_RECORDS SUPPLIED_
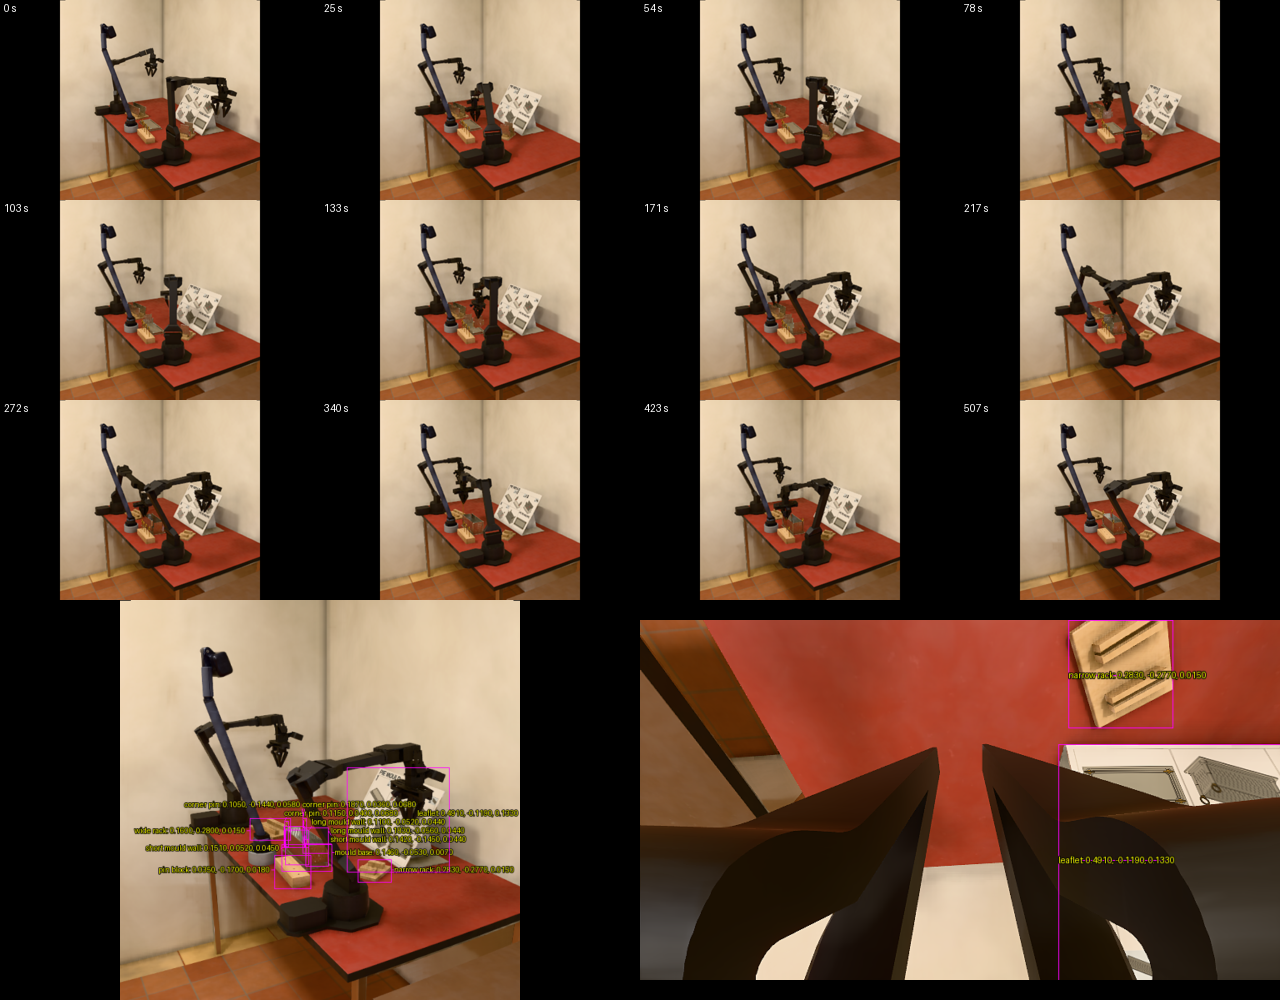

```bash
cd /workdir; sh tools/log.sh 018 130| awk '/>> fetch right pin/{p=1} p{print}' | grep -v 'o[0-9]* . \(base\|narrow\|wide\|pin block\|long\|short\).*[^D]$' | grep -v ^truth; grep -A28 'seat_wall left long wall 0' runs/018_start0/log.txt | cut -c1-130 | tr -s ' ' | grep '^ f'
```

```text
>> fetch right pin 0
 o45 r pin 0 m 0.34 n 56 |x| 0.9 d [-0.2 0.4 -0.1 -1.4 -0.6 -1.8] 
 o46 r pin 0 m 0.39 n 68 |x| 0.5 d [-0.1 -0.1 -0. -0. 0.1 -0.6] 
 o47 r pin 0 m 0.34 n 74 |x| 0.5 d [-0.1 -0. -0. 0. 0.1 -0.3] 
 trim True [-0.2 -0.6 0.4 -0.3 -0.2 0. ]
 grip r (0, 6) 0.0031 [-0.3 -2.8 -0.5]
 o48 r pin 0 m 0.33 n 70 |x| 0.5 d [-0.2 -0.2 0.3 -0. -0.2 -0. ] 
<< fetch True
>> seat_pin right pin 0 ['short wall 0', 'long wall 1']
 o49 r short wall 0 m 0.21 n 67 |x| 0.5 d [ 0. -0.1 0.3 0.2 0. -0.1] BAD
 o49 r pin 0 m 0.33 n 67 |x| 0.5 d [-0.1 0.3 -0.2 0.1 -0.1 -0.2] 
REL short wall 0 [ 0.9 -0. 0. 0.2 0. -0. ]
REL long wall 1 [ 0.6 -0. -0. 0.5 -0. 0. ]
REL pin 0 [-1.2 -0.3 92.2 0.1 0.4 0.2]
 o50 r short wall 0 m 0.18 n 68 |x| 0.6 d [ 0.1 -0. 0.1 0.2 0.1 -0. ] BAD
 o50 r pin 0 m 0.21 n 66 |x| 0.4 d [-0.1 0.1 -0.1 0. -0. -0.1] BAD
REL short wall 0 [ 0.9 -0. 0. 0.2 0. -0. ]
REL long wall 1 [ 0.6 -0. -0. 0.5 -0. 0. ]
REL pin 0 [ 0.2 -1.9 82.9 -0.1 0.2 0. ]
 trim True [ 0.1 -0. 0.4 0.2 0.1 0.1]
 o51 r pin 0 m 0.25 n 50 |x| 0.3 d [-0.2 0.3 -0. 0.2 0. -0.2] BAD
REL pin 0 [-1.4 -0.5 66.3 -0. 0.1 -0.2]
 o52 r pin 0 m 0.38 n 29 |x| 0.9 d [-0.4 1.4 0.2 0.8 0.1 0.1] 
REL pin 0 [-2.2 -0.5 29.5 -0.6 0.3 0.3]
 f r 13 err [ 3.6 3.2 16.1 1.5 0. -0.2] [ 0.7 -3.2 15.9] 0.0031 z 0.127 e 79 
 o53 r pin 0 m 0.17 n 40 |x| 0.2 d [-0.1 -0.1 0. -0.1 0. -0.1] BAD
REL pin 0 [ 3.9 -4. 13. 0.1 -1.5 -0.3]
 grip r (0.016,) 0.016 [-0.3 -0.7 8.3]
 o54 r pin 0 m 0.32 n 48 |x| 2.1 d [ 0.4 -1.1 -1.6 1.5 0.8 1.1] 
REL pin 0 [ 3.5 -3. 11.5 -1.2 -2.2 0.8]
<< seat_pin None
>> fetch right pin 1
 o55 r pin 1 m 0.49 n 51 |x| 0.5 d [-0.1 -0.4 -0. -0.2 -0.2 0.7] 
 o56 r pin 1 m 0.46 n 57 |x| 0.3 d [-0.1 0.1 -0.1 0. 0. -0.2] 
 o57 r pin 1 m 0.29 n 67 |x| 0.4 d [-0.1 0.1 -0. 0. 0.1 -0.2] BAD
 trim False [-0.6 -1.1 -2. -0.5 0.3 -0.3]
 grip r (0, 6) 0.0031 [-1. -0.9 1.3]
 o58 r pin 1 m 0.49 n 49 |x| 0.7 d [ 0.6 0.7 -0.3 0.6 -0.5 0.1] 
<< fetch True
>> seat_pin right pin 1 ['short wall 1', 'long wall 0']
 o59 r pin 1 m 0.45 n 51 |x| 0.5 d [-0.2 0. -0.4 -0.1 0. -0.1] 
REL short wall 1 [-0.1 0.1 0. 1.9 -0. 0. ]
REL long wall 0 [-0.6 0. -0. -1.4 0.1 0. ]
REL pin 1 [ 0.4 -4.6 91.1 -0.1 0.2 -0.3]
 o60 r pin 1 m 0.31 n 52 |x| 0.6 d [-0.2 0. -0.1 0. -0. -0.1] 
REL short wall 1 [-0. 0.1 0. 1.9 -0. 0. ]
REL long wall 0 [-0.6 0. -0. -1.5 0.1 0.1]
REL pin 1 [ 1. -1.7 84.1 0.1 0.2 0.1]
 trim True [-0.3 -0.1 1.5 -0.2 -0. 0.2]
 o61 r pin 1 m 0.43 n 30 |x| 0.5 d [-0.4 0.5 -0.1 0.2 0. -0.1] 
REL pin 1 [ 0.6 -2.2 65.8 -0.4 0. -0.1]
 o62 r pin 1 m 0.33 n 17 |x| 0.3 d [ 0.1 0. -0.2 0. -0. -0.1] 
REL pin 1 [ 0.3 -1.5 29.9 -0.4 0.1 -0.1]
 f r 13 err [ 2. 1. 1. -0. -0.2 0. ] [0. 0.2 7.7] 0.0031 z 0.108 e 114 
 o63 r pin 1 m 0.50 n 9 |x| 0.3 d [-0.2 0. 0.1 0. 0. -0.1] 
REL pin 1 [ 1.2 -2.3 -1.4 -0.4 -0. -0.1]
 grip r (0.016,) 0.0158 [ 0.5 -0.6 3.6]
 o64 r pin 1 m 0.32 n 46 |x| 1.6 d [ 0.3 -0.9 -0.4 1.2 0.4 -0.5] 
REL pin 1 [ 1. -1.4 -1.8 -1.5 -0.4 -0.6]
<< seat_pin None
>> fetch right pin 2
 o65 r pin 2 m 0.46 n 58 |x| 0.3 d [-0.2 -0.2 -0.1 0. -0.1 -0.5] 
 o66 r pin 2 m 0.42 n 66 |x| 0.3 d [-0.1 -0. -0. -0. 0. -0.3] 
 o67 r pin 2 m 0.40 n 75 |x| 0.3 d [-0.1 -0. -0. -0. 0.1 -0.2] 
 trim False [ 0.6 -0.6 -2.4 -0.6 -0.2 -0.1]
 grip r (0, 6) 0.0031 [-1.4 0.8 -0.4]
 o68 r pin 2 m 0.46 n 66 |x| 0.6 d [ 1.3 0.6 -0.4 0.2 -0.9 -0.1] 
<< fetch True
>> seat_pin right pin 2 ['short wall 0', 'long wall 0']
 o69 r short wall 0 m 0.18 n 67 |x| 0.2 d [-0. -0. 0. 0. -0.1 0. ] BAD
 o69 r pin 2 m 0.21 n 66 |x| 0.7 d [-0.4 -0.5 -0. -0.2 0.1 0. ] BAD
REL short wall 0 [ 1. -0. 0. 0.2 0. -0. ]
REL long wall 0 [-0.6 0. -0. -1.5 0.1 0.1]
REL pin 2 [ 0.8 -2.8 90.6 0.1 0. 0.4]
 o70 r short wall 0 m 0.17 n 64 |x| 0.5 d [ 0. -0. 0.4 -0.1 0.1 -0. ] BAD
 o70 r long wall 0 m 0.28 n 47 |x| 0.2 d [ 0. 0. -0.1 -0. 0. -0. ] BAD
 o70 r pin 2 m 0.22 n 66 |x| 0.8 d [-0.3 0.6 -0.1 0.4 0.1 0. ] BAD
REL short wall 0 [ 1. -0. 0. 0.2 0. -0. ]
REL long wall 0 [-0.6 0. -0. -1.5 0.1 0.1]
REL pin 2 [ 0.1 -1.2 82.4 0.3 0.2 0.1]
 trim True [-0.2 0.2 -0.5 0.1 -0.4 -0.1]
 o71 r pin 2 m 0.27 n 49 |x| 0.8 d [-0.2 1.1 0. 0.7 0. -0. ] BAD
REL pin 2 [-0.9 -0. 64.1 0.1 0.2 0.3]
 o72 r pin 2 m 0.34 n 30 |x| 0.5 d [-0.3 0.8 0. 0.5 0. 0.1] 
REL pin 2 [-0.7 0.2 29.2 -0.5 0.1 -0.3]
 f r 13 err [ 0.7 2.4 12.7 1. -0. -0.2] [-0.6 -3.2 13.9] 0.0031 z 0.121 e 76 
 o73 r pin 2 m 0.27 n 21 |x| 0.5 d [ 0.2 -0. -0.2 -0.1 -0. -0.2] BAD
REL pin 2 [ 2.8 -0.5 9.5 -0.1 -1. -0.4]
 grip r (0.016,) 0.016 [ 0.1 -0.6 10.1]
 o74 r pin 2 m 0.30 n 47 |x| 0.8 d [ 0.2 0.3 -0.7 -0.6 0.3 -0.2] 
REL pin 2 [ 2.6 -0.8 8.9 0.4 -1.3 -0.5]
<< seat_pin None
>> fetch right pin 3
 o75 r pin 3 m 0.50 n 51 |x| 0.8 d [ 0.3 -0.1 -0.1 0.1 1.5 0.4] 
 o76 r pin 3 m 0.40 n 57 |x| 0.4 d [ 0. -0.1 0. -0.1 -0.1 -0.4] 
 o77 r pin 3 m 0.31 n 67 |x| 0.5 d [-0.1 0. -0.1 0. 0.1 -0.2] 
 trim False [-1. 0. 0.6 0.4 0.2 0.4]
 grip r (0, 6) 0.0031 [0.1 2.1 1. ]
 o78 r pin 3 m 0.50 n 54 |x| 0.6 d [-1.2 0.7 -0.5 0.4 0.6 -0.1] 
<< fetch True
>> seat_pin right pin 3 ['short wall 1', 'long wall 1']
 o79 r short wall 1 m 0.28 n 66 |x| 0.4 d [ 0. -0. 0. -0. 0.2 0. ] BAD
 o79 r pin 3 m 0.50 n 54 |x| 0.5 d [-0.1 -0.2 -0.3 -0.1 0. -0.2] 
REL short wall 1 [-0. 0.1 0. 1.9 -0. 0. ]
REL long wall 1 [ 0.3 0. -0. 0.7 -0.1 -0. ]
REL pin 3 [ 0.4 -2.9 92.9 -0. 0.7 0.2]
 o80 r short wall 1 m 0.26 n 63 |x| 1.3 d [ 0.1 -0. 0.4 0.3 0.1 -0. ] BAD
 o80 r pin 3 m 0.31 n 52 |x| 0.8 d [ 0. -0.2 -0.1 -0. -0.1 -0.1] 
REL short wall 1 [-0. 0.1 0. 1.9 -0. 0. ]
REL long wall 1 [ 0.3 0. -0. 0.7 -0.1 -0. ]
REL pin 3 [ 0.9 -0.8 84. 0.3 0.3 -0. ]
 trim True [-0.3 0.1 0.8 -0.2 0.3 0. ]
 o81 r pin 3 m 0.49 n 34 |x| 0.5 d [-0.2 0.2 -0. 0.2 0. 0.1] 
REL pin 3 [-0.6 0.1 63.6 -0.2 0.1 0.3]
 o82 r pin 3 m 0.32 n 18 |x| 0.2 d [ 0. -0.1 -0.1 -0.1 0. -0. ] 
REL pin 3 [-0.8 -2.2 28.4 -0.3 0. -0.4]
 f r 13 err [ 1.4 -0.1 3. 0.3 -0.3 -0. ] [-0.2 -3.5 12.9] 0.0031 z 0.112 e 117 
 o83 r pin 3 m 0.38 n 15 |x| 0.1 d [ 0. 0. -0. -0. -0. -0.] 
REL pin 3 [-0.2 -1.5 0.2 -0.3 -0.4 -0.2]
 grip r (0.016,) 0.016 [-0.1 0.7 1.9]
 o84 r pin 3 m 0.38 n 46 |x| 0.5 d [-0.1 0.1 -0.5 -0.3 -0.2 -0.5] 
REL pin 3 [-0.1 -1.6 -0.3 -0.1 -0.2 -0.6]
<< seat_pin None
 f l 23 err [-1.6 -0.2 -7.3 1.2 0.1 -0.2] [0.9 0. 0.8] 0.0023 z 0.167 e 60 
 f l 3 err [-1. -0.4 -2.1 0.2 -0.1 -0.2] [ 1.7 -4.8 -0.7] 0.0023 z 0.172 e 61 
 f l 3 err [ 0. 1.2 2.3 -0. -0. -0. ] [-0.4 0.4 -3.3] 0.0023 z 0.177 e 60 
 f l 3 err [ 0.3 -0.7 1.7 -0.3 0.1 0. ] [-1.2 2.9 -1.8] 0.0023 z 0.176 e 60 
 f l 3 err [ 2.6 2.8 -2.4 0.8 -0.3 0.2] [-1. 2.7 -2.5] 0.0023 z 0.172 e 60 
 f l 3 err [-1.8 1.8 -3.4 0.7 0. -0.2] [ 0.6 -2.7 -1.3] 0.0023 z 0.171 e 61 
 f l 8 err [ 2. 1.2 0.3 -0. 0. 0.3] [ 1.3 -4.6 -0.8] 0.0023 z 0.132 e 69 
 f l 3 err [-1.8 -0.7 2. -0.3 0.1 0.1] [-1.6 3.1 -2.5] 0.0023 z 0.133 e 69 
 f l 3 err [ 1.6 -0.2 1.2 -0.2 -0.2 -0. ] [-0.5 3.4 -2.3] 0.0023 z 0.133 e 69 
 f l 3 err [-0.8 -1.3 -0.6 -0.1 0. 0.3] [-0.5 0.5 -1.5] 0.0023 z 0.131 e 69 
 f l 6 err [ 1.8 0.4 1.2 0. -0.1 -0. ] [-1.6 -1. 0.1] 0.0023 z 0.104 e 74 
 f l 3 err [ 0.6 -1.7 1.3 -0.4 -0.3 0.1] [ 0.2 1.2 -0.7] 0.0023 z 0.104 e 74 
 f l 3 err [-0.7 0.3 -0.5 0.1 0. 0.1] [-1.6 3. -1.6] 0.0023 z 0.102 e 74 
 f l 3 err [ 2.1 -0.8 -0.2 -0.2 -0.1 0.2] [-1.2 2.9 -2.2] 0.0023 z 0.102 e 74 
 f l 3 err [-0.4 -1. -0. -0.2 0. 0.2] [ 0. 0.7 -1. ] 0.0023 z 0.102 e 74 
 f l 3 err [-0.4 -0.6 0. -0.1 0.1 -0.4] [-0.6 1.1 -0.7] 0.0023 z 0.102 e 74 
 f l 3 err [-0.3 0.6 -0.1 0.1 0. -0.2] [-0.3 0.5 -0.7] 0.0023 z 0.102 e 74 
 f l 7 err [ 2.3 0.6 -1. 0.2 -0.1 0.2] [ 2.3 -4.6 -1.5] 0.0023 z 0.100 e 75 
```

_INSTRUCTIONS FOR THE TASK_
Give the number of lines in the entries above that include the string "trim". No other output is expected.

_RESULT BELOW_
8